Republican senators with an eye on running for the White House in 2024 are gearing up to battle against President-elect Joe Biden’s Cabinet picks, setting up a debate within the Senate GOP conference over how hard to push back on Biden’s nominees.

While the Senate traditionally gives a new president deference to fill his administration’s senior ranks, the environment has changed after four years of bitter partisan fighting under President Trump

Four Senate Republicans with potential White House aspirations in 2024 have already signaled their opposition to Biden’s picks, setting the tone for a contentious debate when Biden submits his nominees before what is expected to be a GOP-controlled Senate next year. 

“There is no question that the race is on to seize the Republican Party mantle should Trump not run in 2024,” said Ford O’Connell, a Republican strategist, who called Biden’s first round of Cabinet selections “Obama 2.0.”

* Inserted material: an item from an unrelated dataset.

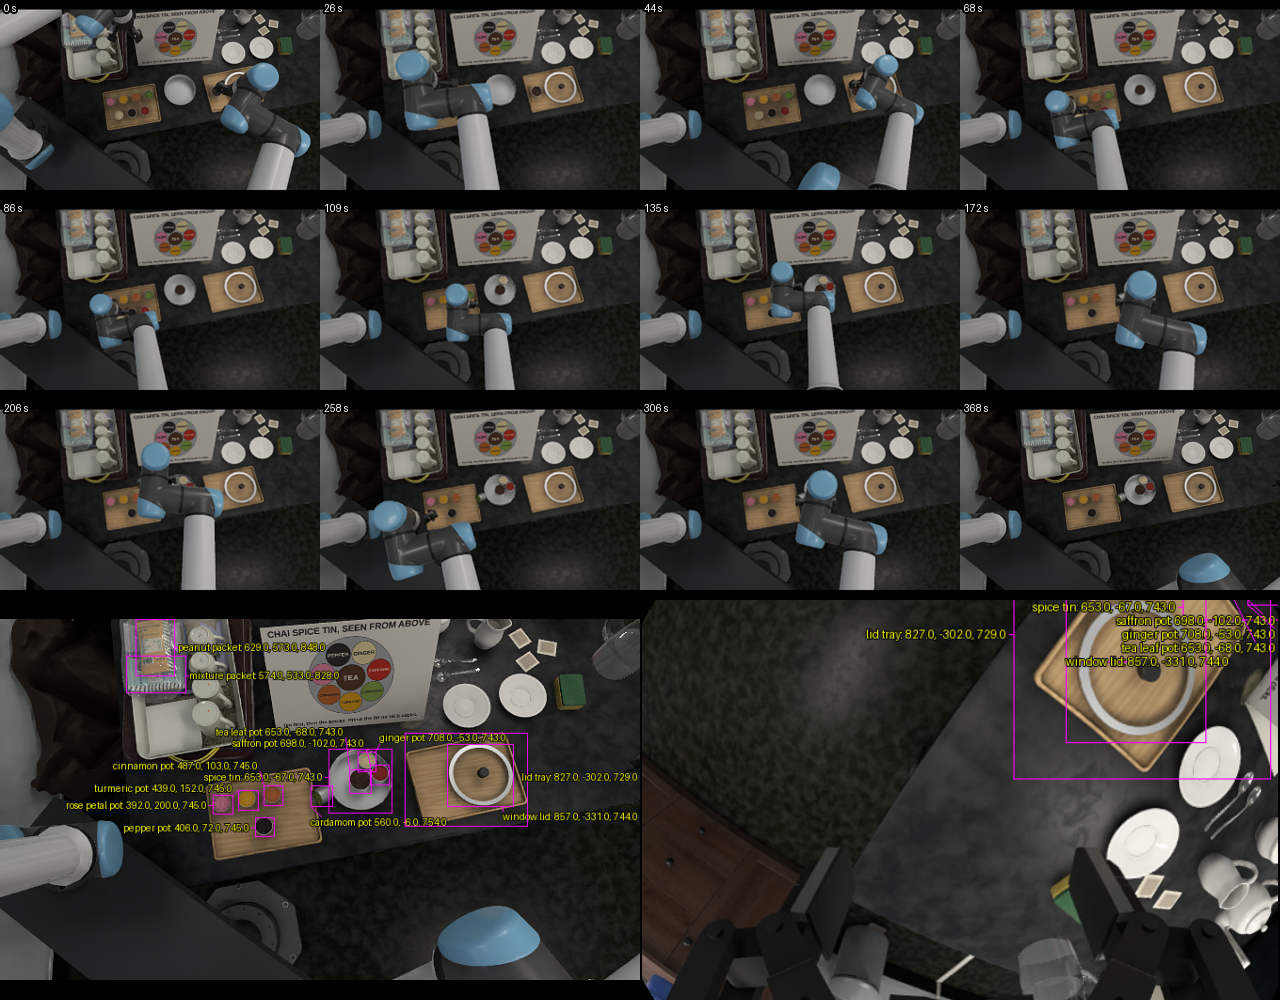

He said taking “a whack” at Biden’s nominees is a way “to consolidate the party’s base.”

O’Connell said Hawley, Cotton, Paul, Rubio and other 2024 hopefuls could influence the broader Senate Republican conference if they launch an all-out resistance effort against Biden’s picks.  

“There is a lot of room for these folks to define Biden because Biden has never defined himself other than he rode shotgun with Barack Obama,” he said. 

“I think a lot of these Republicans will want to be on the record singing from the same hymn book when it comes to the sort of globalist foreign policy that Biden is talking about,” he added.